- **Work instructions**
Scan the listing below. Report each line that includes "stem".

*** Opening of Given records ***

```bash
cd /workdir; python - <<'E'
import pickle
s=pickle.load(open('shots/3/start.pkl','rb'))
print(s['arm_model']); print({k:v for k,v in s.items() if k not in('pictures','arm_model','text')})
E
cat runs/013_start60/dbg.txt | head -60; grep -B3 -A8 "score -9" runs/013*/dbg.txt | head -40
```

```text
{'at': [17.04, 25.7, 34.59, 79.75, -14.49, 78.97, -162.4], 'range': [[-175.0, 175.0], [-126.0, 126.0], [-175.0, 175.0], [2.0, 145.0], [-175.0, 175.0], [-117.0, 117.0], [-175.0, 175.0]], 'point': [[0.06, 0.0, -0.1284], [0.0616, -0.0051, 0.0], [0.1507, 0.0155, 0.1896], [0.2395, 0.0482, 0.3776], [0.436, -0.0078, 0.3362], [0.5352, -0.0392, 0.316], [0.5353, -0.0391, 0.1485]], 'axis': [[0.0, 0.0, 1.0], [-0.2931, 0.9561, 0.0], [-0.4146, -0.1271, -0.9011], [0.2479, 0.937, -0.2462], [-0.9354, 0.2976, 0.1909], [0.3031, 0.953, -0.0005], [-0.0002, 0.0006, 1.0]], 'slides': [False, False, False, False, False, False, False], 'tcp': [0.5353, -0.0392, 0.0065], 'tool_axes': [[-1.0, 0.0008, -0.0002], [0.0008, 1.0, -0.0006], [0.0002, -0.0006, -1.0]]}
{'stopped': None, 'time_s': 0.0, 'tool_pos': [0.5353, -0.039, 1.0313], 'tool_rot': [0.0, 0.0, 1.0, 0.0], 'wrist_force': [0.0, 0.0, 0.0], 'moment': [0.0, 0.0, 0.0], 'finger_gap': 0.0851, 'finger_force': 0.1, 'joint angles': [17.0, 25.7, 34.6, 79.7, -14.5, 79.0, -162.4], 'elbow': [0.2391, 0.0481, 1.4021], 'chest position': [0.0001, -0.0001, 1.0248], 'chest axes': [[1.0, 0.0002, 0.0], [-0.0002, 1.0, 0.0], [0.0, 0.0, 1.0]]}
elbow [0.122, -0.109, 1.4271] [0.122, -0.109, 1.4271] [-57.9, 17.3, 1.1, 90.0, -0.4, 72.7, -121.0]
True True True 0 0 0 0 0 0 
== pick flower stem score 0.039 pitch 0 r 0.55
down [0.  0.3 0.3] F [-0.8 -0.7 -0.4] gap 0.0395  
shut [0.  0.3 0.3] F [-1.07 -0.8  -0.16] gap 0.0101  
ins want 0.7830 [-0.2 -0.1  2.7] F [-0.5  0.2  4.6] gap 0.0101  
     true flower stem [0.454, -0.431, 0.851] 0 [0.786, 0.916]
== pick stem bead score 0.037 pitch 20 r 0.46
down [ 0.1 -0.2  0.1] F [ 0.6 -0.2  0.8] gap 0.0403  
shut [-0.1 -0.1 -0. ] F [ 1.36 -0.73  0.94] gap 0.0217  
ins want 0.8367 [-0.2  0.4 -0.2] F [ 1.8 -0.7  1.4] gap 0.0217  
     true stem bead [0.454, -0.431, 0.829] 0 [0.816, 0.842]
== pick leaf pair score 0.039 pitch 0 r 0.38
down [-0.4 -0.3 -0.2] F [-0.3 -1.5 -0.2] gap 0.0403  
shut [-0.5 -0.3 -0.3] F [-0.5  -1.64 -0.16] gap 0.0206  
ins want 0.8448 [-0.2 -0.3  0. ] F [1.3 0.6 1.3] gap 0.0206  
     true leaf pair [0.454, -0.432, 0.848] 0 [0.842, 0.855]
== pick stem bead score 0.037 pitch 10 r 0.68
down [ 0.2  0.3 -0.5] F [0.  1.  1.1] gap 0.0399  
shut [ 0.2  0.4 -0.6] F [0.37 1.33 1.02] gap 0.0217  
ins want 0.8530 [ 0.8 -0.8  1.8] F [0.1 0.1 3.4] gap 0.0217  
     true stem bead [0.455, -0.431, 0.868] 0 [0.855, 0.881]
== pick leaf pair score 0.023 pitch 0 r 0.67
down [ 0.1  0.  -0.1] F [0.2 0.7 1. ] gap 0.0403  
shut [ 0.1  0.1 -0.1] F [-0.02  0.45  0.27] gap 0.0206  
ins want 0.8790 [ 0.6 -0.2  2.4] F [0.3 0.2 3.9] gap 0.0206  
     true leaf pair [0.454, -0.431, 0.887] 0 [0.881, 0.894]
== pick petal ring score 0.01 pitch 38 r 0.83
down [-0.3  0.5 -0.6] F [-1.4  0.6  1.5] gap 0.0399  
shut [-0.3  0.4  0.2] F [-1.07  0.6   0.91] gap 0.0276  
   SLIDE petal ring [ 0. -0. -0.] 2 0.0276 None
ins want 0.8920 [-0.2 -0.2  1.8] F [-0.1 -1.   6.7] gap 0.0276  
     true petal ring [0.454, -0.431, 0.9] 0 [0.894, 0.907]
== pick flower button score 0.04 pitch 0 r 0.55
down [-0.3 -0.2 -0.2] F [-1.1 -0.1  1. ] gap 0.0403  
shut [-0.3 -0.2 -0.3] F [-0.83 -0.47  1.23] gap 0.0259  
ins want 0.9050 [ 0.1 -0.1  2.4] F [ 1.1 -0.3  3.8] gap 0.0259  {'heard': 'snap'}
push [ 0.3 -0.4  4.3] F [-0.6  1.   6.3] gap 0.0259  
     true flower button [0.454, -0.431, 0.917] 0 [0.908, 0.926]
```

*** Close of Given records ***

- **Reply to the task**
== pick flower stem score 0.039 pitch 0 r 0.55
     true flower stem [0.454, -0.431, 0.851] 0 [0.786, 0.916]
== pick stem bead score 0.037 pitch 20 r 0.46
     true stem bead [0.454, -0.431, 0.829] 0 [0.816, 0.842]
== pick stem bead score 0.037 pitch 10 r 0.68
     true stem bead [0.455, -0.431, 0.868] 0 [0.855, 0.881]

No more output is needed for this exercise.